Posted: Jun 09, 2013 11:36 pm
by Calilasseia
Surely the whole premise of the thread title misses the point?

Welfare programmes were instituted not because of concerns of "economic efficiency", but because they were humane. Moreover, they contribute to the stability of democracies. Look at what happened in Germany in 1929. Hyperinflation left millions destitute, and worse - ordinary Germans were dying of starvation in what should have been an advanced industrial nation capable of feeding its populace. We all know what those destitute millions did in desperation - they turned to whoever offered them quick and easy pseudo-solutions to dig them out of the hole. Unfortunately for 55 million Europeans, those desperate millions turned to Adolf Hitler. The rest, as they say, is history.

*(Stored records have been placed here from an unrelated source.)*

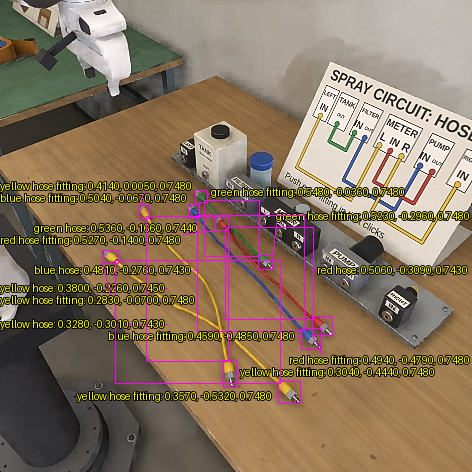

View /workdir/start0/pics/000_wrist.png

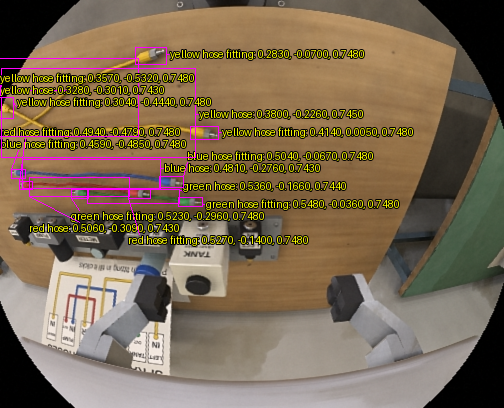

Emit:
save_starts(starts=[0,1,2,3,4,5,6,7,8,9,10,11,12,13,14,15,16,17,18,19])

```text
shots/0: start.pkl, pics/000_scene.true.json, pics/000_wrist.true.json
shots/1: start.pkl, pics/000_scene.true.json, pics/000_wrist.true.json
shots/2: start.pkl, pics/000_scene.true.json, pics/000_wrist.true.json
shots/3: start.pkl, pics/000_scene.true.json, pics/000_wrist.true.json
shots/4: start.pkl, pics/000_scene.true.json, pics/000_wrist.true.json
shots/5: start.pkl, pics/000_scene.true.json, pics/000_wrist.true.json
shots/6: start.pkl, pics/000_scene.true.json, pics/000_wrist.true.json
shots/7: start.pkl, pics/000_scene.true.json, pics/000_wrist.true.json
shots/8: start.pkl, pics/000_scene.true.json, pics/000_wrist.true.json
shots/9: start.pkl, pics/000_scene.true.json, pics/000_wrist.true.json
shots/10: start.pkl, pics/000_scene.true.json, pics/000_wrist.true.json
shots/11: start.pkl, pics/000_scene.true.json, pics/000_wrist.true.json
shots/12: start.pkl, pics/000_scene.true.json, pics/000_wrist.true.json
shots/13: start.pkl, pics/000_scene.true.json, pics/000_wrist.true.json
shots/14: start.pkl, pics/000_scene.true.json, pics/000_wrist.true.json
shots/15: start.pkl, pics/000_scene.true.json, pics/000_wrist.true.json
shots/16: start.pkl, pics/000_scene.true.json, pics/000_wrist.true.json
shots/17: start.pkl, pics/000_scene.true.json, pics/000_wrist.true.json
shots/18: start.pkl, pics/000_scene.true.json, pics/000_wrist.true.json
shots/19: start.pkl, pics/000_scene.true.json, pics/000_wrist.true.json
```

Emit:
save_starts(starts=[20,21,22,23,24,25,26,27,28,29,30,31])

I'm wondering if some of the hate-the-poor rhetoric being peddled by the advocates of discredited "austerity economics" isn't a warm-up for a re-run. Erect fake "enemies" in order to provide an equally fake "justification" for the dismantling of properly constituted, humane democracies, and their conversion by stealth into corporate fascist states, run for the benefit of the hyper-rich, with the poor condemned to neo-serfdom or even worse. After all, the last time that Striecher-esque language was used to demonise a subset of the population, the end result was mass murder.